[The Golden Bowl by Henry James]@TWC D-Link bookThe Golden Bowl PART FIRST 173/233
But she might as well be hurt one way as another; and, besides, that particular sort of pride was just what she hadn't.
So his slight resistance, while they lingered, had been just easy enough not to be impossible. "I hate to encourage you--and for such a purpose, after all--to spend your money." She had stood a stair or two below him; where, while she looked up at him beneath the high, domed light of the hall, she rubbed with her palm the polished mahogany of the balustrade, which was mounted on fine ironwork, eighteenth-century English.

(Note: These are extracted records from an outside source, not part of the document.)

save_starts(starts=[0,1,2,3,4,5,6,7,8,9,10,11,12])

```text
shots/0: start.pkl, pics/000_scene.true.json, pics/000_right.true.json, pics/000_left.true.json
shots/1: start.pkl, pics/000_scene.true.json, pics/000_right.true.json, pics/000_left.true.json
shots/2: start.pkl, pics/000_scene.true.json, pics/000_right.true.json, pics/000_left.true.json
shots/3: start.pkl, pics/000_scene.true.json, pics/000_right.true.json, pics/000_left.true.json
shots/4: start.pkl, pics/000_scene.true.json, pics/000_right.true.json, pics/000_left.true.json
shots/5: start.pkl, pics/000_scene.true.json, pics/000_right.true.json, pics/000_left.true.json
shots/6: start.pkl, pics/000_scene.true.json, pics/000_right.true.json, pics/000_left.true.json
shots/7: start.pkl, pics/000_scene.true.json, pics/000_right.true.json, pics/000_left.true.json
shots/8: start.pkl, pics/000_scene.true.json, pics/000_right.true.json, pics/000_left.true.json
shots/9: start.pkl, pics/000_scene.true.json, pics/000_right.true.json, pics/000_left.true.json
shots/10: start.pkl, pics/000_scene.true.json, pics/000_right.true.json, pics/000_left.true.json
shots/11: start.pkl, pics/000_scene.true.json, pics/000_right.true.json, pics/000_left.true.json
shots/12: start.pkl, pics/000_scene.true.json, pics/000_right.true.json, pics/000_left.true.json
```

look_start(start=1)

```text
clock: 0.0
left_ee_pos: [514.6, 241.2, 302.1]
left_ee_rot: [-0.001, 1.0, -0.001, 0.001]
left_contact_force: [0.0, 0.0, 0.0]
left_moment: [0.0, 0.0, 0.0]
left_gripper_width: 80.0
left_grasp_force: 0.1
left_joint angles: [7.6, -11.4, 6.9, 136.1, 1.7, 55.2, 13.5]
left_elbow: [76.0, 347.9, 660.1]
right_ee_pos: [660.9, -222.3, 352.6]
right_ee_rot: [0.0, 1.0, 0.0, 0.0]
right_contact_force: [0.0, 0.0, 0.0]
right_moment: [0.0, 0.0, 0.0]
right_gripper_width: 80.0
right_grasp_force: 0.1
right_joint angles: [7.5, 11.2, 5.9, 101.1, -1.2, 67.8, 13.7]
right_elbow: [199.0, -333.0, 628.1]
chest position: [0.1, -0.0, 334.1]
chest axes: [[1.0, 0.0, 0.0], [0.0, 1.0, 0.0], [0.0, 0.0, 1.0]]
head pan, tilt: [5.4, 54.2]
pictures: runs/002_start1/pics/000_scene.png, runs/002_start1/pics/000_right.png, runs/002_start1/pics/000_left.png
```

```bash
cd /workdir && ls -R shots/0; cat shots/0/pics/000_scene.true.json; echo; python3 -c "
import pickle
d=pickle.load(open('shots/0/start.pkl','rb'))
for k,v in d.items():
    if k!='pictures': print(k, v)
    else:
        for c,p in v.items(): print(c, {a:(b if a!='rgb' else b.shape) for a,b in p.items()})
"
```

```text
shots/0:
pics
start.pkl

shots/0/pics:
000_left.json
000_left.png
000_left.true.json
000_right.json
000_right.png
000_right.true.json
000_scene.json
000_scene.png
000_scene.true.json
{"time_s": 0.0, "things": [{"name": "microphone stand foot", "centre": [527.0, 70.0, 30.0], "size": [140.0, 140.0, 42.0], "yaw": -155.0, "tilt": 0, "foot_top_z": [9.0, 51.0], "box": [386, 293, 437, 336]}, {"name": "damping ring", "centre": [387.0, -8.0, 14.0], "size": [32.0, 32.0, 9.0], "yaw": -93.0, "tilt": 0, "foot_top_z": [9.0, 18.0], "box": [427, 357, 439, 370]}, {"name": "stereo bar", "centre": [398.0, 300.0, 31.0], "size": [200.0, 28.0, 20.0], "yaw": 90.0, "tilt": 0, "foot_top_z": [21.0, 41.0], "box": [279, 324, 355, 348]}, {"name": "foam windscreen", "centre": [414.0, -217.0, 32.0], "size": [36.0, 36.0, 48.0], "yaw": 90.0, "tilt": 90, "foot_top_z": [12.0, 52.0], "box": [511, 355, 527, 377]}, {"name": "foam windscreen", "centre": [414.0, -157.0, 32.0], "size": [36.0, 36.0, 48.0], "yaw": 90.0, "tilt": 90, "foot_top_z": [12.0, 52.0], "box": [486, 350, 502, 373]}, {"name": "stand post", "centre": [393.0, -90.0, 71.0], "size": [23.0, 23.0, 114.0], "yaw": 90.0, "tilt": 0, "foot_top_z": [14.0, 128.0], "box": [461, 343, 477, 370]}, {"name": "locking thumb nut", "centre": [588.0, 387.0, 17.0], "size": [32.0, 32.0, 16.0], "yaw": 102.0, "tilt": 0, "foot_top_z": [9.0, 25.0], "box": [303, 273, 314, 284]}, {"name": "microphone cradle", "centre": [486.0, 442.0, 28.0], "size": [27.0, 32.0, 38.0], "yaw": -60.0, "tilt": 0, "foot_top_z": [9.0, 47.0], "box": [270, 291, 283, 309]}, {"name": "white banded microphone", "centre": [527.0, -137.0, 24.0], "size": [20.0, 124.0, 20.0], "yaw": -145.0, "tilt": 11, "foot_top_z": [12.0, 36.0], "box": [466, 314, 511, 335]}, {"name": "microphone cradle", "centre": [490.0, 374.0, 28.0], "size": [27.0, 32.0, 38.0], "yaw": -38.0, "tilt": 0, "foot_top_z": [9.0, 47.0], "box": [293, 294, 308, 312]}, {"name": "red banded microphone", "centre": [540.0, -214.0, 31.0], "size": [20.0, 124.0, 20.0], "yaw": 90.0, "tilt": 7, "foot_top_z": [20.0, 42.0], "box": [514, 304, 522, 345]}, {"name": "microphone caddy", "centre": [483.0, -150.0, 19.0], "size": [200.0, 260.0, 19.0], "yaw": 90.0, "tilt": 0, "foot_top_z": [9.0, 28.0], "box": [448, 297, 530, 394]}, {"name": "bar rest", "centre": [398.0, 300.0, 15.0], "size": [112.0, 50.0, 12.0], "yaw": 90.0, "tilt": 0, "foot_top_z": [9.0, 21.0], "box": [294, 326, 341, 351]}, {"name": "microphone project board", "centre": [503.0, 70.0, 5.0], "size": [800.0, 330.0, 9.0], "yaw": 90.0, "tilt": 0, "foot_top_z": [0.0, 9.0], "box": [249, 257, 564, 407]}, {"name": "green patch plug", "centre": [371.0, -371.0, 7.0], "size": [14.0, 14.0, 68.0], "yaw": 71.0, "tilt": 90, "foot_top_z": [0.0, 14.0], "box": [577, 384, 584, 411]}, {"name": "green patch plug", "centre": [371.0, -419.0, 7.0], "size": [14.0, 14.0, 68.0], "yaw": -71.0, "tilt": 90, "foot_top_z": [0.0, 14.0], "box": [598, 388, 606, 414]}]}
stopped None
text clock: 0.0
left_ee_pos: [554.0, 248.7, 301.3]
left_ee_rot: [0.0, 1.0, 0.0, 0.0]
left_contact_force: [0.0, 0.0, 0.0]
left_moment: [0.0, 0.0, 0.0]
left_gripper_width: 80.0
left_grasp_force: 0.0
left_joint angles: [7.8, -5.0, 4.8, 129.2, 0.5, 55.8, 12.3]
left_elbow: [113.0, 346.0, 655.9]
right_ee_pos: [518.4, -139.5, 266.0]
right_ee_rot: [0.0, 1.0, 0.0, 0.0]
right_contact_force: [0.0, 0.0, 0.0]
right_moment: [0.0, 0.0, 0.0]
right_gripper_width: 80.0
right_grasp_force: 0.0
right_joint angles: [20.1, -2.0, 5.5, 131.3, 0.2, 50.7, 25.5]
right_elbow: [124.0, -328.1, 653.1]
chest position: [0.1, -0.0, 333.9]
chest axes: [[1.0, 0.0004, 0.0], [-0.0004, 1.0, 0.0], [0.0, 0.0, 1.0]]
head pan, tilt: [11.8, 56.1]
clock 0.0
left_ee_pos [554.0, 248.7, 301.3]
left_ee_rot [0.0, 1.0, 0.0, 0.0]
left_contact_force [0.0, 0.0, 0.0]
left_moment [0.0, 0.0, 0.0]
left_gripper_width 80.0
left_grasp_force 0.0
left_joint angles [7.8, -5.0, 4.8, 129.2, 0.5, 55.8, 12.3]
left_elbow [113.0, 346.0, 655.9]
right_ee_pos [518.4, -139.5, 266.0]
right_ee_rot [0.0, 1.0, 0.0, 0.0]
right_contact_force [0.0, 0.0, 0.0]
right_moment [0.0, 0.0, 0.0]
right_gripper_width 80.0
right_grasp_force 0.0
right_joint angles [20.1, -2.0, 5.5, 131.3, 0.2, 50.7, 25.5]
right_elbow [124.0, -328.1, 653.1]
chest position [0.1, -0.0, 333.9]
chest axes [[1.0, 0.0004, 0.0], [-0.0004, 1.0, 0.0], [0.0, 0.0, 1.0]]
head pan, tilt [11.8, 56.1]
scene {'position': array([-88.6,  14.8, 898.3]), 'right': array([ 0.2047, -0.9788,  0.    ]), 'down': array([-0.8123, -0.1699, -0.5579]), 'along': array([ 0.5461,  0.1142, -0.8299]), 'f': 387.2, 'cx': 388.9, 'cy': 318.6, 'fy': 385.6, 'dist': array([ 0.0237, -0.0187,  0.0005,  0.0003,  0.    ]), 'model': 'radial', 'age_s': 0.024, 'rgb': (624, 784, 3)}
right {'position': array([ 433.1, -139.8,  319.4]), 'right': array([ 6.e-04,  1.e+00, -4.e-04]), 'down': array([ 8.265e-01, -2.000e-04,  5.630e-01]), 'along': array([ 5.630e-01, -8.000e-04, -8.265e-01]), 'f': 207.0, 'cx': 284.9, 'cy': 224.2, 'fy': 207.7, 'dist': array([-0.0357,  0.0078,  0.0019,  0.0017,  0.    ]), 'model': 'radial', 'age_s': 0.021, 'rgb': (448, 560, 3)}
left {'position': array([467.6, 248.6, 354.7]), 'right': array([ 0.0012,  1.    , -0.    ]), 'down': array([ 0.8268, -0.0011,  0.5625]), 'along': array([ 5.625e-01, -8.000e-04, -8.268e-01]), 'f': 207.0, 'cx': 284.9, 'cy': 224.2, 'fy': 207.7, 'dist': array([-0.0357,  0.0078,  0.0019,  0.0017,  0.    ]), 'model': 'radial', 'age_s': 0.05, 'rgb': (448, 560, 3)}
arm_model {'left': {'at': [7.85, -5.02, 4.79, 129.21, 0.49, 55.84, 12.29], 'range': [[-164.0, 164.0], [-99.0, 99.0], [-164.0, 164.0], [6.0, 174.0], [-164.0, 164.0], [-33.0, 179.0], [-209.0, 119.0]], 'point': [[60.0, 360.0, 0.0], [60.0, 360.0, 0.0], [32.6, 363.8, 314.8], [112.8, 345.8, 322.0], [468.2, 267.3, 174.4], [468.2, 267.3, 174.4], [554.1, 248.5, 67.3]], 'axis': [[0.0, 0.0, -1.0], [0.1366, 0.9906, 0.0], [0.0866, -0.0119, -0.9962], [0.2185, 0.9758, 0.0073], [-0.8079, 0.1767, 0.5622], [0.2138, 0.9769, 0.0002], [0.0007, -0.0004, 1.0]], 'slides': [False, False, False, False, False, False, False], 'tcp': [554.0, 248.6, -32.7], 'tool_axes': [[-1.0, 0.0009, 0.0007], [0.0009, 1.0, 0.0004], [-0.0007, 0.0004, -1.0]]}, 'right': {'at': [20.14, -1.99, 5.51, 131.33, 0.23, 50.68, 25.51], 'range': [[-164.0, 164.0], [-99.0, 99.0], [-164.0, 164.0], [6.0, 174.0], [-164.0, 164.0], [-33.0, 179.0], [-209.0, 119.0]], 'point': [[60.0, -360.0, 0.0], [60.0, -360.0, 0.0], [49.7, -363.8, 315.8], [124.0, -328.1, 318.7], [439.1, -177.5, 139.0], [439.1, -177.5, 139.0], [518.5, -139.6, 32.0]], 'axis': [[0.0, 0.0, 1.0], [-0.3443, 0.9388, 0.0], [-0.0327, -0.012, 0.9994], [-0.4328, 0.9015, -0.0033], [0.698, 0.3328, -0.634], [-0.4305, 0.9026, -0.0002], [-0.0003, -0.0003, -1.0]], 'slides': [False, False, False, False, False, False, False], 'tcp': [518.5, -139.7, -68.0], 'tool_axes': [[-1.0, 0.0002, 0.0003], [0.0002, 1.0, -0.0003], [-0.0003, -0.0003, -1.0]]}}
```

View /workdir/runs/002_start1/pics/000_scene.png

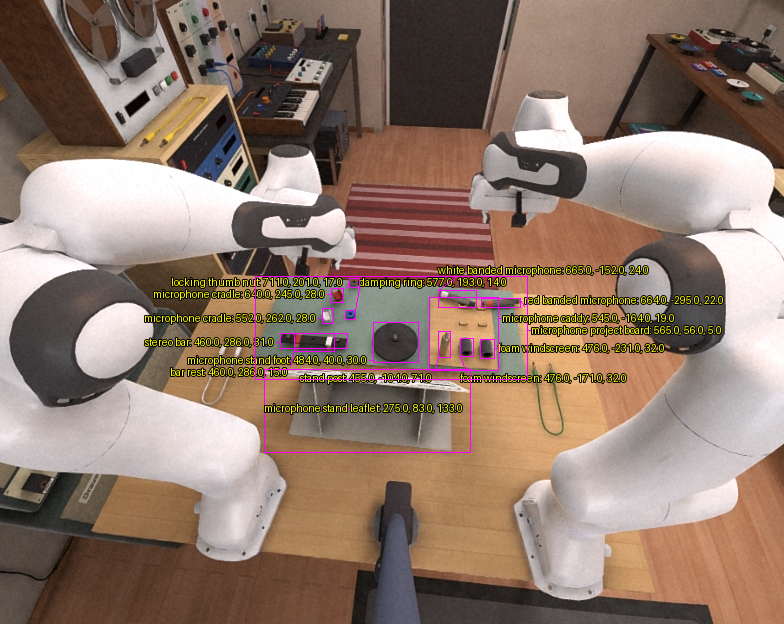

"Because you think I must have so little? I've enough, at any rate--enough for us to take our hour. Enough," she had smiled, "is as good as a feast! And then," she had said, "it isn't of course a question of anything expensive, gorged with treasure as Maggie is; it isn't a question of competing or outshining. What, naturally, in the way of the priceless, hasn't she got? Mine is to be the offering of the poor--something, precisely, that--no rich person COULD ever give her, and that, being herself too rich ever to buy it, she would therefore never have." Charlotte had spoken as if after so much thought.
"Only, as it can't be fine, it ought to be funny--and that's the sort of thing to hunt for.
Hunting in London, besides, is amusing in itself." He recalled even how he had been struck with her word.